O que me parece é que o brasileiro, mais do que realmente ser feliz, assimilou bem essa personagem que tanto cativa o estrangeiro, essa máscara que ostenta sempre um sorriso de orelha a orelha (e uma boca banguela), pois isso não me cheira a felicidade, e sim a estupidificação. É como se fôssemos todos hipnotizados, levados a crer que é uma sorte viver na m... iséria. Lembro-me de que, quando eu era adolescente e morava com meus pais, havia uma janela de casa que dava pros fundos através da qual eu podia ver, pra além do muro, alguns barracos. Num deles morava um casal com três crianças que costumavam dançar descalças (pisando mesmo num córrego) cantando um hit da Xuxa cuja letra dizia "todo mundo tá feliz/ todo mundo quer dançar" etc. Era surreal (o Tietê não é mais belo que o córrego que corre por meu barraco)!
Enfim, fomos condicionados a acreditar em nossas mentiras, em nosso próprio estereótipo. Em minha tese de conclusão de curso usei, entre outros, o Raízes do Brasil, de Sérgio Buarque de Holanda. Nele, há um parágrafo genial que resume um pouco o que levantei aqui: "No 'homem cordial', a vida em sociedade é, de certo modo, uma verdadeira libertação do pavor que ele sente em viver consigo mesmo, em apoiar-se sobre si próprio em todas as circunstâncias da existência. Sua maneira de expansão para com os outros reduz o indivíduo, cada vez mais, à parcela social, periférica, que no brasileiro – como bom americano – tende a ser a que mais importa. Ela é antes um viver nos outros. Foi a esse tipo humano que se dirigiu Nietzsche, quando disse: 'Vosso mau amor de vós mesmos vos faz do isolamento um cativeiro'."

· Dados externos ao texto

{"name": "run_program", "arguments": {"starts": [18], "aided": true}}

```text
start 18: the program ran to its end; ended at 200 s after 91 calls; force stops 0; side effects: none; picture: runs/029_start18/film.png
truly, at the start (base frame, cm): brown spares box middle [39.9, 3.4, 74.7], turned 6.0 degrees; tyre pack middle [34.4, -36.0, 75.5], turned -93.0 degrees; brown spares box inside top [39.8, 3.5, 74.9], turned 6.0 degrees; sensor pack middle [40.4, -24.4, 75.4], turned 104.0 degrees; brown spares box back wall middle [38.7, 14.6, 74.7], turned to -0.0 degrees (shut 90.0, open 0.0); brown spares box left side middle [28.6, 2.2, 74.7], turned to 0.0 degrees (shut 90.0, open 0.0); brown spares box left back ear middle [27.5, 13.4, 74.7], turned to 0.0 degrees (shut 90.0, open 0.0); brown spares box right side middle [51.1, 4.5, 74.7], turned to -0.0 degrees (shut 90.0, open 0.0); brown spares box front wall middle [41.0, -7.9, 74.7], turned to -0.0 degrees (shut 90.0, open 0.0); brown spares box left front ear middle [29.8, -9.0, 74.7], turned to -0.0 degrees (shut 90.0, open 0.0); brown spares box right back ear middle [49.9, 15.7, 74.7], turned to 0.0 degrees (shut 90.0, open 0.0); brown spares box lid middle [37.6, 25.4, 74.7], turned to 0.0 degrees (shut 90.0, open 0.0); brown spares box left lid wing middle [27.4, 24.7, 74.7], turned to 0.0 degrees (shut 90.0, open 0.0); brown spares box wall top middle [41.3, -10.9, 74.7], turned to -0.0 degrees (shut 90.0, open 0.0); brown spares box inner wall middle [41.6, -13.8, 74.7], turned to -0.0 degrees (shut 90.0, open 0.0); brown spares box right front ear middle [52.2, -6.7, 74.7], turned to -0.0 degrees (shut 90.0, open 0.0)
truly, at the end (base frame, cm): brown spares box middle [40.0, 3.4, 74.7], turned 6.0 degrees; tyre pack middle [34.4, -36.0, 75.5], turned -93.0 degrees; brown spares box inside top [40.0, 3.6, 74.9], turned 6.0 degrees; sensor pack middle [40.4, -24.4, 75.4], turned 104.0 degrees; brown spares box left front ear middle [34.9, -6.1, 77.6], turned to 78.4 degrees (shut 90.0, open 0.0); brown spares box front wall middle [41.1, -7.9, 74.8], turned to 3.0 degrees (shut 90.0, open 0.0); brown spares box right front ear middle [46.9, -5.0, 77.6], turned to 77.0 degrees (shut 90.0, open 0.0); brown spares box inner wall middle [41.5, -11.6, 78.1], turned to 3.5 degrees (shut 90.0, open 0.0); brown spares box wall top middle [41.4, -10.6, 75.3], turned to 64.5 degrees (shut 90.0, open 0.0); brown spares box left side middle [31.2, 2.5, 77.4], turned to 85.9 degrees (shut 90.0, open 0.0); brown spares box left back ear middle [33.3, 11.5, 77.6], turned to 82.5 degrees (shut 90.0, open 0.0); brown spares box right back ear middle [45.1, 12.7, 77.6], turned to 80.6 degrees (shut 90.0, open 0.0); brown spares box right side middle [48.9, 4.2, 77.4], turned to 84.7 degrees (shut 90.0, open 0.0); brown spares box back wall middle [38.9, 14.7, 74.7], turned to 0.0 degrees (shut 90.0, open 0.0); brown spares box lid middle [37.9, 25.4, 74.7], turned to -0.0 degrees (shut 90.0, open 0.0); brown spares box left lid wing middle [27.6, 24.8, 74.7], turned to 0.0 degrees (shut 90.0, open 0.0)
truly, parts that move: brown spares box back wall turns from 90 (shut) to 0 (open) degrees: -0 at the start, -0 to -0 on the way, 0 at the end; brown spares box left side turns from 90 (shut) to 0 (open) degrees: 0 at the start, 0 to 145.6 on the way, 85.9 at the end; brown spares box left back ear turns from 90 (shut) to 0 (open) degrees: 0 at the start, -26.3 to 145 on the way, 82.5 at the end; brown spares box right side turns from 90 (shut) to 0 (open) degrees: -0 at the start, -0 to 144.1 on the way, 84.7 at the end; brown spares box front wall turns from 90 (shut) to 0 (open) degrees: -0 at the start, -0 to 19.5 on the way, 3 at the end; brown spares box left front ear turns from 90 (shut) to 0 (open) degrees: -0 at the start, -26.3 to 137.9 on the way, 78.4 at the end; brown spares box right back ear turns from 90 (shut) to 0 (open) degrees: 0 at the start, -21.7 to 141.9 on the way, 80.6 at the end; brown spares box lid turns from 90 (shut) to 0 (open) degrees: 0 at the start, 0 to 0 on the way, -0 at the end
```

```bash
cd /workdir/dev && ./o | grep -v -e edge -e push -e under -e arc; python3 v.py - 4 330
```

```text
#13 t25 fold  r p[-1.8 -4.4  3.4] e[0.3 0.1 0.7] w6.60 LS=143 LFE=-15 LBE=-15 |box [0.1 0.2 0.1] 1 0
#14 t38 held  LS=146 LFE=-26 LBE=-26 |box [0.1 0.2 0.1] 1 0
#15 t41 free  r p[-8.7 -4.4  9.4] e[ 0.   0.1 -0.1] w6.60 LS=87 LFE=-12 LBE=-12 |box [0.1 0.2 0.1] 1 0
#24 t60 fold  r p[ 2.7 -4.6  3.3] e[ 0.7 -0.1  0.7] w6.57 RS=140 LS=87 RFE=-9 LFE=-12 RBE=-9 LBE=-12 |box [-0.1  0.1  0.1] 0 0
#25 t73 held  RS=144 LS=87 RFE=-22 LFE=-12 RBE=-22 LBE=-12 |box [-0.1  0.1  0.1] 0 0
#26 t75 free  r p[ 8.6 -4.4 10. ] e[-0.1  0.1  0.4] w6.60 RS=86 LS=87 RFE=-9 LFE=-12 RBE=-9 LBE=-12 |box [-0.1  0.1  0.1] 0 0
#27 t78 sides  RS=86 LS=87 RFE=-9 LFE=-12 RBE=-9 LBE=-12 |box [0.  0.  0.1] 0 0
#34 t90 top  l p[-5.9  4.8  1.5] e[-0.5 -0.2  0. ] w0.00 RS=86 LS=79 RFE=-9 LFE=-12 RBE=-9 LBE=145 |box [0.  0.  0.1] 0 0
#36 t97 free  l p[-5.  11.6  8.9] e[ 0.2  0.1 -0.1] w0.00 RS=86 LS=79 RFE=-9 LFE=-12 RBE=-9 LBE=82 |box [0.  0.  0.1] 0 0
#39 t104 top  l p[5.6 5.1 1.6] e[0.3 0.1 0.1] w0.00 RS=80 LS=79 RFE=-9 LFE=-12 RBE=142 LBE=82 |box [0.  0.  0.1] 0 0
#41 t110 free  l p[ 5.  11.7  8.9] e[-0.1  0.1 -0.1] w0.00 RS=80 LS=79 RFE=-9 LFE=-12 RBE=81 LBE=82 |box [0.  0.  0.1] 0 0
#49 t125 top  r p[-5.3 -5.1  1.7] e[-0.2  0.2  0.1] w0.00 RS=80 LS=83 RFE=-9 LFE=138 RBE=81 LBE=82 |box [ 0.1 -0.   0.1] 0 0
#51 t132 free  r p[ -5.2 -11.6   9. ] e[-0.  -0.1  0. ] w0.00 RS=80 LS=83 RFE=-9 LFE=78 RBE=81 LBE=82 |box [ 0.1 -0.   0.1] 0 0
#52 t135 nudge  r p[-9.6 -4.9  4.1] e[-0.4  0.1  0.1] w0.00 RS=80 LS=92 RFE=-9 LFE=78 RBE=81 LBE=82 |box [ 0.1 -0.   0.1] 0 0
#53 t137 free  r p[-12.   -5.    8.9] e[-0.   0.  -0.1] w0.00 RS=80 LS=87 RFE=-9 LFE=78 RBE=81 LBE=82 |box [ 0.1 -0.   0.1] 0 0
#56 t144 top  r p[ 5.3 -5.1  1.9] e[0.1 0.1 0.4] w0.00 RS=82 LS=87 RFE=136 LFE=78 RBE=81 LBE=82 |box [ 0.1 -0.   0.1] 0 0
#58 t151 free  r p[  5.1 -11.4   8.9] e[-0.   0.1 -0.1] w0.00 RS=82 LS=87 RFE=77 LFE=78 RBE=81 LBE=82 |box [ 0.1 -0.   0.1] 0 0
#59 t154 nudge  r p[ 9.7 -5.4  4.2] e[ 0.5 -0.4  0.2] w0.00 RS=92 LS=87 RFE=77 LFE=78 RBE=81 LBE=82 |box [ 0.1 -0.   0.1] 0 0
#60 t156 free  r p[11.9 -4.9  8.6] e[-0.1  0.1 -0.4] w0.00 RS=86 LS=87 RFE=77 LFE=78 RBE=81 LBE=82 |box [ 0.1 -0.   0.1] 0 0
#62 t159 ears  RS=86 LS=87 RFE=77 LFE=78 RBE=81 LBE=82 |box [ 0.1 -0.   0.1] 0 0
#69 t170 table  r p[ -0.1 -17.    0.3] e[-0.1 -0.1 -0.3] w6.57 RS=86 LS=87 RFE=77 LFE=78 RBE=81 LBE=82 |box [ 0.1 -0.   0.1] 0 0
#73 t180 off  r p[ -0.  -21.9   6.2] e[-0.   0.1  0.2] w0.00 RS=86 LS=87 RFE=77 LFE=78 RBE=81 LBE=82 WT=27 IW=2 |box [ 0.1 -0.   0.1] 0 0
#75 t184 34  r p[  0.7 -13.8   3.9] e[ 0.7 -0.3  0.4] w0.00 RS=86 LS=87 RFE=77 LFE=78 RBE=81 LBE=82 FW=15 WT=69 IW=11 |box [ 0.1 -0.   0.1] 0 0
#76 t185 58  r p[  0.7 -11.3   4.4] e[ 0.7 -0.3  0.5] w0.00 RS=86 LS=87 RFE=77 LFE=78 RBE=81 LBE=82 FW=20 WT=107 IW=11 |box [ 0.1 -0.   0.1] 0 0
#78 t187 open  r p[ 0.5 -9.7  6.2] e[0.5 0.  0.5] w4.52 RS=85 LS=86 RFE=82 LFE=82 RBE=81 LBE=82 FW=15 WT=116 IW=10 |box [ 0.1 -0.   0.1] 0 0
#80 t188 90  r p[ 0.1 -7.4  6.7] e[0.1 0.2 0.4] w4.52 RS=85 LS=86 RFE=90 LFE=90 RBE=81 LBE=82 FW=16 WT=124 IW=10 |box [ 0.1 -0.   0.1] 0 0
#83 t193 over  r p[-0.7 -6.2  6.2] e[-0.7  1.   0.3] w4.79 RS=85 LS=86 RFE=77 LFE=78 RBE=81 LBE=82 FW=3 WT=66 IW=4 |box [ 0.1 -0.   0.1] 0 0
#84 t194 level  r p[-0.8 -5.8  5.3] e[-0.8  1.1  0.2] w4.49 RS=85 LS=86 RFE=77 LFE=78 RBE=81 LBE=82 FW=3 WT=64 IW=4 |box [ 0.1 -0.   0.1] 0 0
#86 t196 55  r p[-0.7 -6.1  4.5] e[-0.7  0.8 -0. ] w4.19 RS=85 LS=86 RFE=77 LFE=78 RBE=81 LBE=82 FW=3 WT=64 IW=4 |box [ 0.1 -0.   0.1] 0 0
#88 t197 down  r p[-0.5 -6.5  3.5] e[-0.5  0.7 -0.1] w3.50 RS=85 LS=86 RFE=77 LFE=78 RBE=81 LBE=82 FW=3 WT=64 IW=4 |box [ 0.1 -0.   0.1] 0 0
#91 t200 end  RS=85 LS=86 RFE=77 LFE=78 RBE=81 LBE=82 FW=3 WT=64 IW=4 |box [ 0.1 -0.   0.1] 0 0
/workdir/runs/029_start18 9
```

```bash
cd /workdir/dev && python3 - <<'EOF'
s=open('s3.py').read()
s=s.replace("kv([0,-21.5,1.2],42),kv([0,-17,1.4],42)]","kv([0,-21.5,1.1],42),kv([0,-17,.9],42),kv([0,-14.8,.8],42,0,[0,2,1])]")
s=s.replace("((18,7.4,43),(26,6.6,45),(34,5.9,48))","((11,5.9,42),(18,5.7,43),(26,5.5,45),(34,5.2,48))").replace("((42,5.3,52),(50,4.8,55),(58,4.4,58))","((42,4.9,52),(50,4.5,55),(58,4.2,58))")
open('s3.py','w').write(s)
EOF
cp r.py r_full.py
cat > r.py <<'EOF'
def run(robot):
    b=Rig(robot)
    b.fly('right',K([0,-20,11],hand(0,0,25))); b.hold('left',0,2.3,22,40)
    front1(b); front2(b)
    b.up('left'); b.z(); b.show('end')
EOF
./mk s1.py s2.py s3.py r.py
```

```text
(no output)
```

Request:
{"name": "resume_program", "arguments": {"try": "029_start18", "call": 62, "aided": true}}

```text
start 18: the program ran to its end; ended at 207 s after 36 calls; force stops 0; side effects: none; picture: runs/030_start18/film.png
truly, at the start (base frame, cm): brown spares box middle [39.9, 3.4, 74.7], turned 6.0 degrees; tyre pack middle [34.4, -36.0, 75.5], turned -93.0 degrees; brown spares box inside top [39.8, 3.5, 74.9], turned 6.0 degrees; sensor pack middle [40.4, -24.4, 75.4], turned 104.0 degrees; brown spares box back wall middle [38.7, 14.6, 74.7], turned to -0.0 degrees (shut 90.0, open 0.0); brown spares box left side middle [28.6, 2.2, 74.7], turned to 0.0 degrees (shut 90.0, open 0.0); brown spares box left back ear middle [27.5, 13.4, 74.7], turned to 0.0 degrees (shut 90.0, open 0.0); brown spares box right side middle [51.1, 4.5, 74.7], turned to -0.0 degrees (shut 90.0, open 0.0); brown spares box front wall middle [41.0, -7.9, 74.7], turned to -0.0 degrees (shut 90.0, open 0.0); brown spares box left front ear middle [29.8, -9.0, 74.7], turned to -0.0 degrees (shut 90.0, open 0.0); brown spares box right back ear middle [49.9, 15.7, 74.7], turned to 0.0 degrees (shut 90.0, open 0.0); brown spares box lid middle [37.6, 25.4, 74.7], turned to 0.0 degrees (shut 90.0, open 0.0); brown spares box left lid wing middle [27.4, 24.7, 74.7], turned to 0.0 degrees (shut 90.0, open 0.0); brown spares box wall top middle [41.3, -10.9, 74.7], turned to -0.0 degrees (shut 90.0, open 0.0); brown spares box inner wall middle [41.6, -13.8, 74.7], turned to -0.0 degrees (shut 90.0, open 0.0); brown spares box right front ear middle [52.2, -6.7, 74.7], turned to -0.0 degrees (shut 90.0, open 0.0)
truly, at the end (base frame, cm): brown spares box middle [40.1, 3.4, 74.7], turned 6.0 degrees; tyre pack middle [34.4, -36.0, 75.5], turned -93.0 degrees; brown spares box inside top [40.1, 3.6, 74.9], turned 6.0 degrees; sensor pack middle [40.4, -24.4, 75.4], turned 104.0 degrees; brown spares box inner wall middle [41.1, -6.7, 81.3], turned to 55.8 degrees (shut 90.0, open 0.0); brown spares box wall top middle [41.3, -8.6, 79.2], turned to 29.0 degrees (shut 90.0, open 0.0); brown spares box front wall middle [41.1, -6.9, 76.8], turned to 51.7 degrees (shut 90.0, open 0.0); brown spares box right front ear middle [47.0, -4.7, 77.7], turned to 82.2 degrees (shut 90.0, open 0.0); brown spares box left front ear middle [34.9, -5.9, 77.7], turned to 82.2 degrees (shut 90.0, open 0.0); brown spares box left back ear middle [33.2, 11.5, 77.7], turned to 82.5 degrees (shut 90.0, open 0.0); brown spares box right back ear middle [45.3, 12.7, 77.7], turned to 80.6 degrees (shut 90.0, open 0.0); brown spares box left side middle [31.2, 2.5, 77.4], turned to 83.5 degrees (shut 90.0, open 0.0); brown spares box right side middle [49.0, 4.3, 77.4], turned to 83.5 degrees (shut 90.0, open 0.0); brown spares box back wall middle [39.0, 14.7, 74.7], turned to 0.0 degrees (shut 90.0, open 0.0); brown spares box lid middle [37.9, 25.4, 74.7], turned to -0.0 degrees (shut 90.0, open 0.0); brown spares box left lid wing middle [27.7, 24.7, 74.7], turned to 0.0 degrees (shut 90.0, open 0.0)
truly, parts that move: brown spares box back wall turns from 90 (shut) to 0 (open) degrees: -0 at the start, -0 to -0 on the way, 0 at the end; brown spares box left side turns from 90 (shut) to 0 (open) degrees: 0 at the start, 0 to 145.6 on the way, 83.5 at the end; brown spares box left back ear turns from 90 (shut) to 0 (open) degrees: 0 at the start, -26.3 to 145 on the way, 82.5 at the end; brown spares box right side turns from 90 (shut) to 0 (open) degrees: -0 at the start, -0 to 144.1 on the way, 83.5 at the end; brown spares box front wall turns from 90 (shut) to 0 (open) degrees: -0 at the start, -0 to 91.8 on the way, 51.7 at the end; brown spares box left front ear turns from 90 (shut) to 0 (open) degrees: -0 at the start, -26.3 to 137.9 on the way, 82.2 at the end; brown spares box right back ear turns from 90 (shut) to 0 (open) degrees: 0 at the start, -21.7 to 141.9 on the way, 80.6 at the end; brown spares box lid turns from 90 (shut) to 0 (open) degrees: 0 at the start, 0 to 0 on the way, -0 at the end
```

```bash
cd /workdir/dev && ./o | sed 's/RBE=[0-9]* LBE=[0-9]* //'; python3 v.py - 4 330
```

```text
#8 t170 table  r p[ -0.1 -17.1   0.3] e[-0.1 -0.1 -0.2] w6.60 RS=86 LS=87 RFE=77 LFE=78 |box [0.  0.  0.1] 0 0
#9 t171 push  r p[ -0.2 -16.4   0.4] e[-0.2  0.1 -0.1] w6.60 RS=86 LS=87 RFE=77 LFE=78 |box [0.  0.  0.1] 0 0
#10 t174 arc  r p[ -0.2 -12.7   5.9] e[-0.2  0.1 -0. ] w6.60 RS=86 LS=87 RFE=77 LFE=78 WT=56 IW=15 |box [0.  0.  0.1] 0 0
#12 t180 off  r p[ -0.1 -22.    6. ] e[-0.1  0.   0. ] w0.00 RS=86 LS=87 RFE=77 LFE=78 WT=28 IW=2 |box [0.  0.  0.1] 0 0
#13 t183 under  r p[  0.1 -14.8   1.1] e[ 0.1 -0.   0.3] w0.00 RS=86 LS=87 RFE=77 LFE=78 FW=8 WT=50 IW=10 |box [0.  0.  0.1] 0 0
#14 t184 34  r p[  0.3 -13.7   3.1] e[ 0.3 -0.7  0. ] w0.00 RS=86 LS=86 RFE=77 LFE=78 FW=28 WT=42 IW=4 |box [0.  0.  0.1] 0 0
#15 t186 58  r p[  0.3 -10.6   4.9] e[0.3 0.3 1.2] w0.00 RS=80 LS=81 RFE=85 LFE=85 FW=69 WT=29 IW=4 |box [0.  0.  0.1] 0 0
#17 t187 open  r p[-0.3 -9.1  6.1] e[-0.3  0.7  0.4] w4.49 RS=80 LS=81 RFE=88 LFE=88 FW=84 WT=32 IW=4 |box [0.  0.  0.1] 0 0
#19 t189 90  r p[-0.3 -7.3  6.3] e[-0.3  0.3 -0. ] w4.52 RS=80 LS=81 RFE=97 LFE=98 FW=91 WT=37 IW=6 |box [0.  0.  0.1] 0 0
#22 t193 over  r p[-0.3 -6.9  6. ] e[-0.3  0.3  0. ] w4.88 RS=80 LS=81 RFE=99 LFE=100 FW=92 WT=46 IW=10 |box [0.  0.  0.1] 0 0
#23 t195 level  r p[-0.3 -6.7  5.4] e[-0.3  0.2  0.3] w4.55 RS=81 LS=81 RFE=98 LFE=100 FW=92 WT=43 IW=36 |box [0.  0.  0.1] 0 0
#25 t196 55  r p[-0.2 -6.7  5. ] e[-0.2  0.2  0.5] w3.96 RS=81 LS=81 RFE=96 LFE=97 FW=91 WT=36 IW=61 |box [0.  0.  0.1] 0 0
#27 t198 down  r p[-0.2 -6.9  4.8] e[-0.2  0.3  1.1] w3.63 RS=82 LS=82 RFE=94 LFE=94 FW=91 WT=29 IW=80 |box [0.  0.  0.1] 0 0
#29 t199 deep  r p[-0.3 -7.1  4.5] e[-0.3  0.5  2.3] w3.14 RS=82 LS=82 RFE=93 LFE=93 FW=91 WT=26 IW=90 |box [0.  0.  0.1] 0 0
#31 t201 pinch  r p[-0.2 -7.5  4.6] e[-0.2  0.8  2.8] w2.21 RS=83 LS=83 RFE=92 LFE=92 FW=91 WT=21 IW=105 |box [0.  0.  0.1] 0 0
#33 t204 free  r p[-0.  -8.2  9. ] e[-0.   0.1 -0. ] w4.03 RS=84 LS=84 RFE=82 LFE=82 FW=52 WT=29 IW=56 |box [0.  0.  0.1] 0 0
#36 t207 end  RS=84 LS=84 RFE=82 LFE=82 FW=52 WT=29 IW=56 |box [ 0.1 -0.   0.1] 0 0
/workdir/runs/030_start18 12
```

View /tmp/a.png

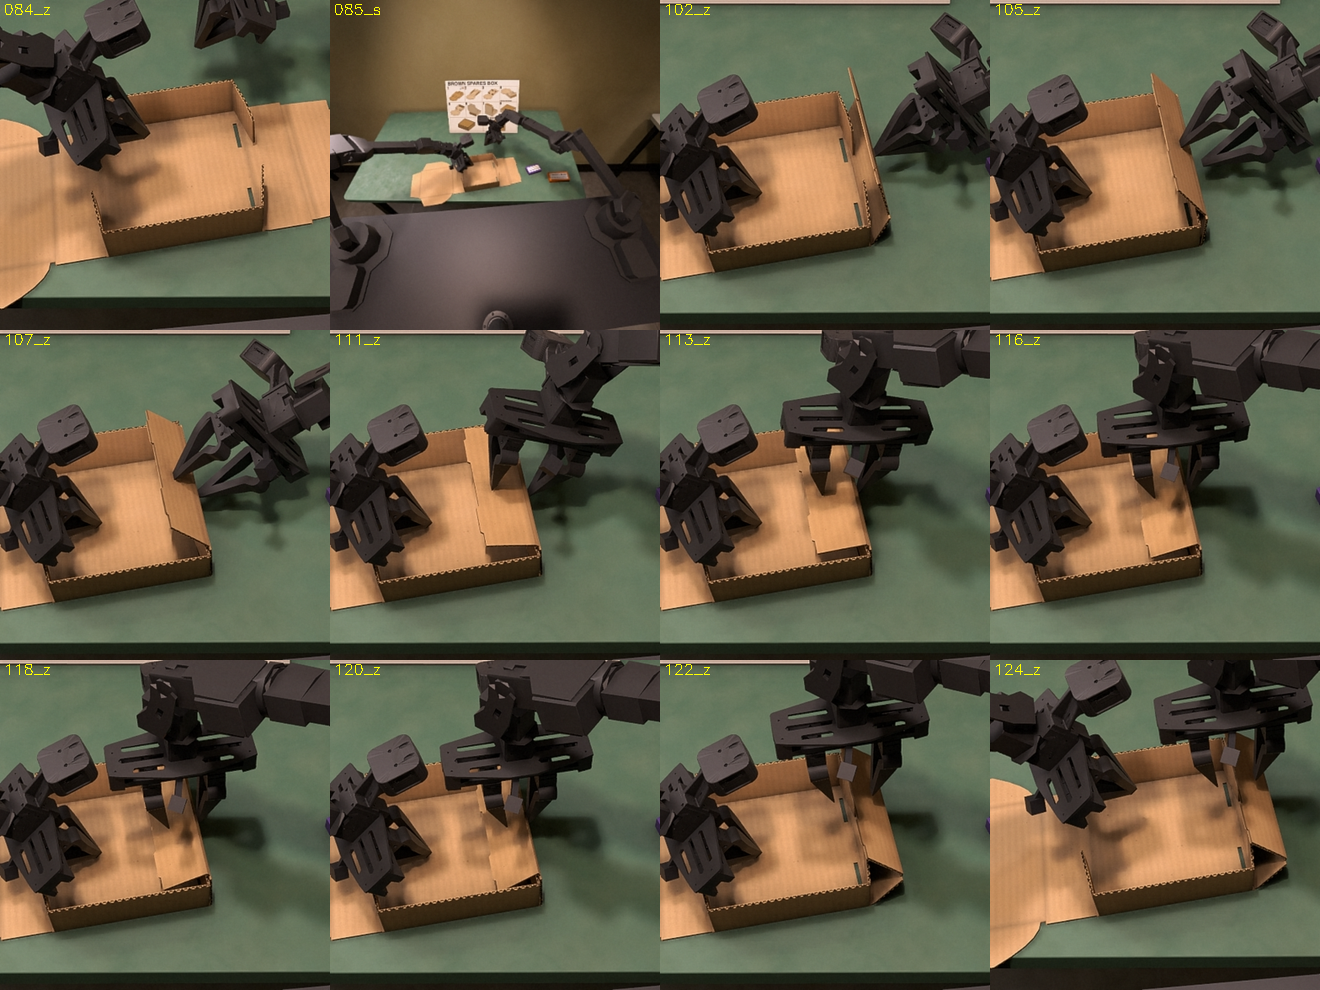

Ou seja, é difícil imaginar o brasileiro como um indivíduo, pois ele é mais um coletivo, um cérebro por todos e todos por um. Precisamos nos filiar a algo pra nos sentirmos pertencentes a algo: uma escola de samba, uma torcida organizada, um templo, um clube pra frequentar nos fins de semana, os amigos do boteco, do dominó, do baralho... É proibido estar só! Contra a solidão (e, consequentemente, o pensamento) temos o celular, o facebook, o twitter; podemos postar, onde quer que estejamos, fotos em nosso perfil que mostrem a todos os nossos amigos/seguidores o quão somos felizes... Exemplo: segunda-feira, assistindo ao novo show de Zeca Baleiro, reparei que uma moça sentada atrás de mim praticamente não prestava atenção, ocupada que estava em subir fotos do artista pra sua página do face. Os músicos quebrando tudo e ela nem se abalava, concentrada em sua necessidade de demonstrar a seus amigos que ela estava... ali!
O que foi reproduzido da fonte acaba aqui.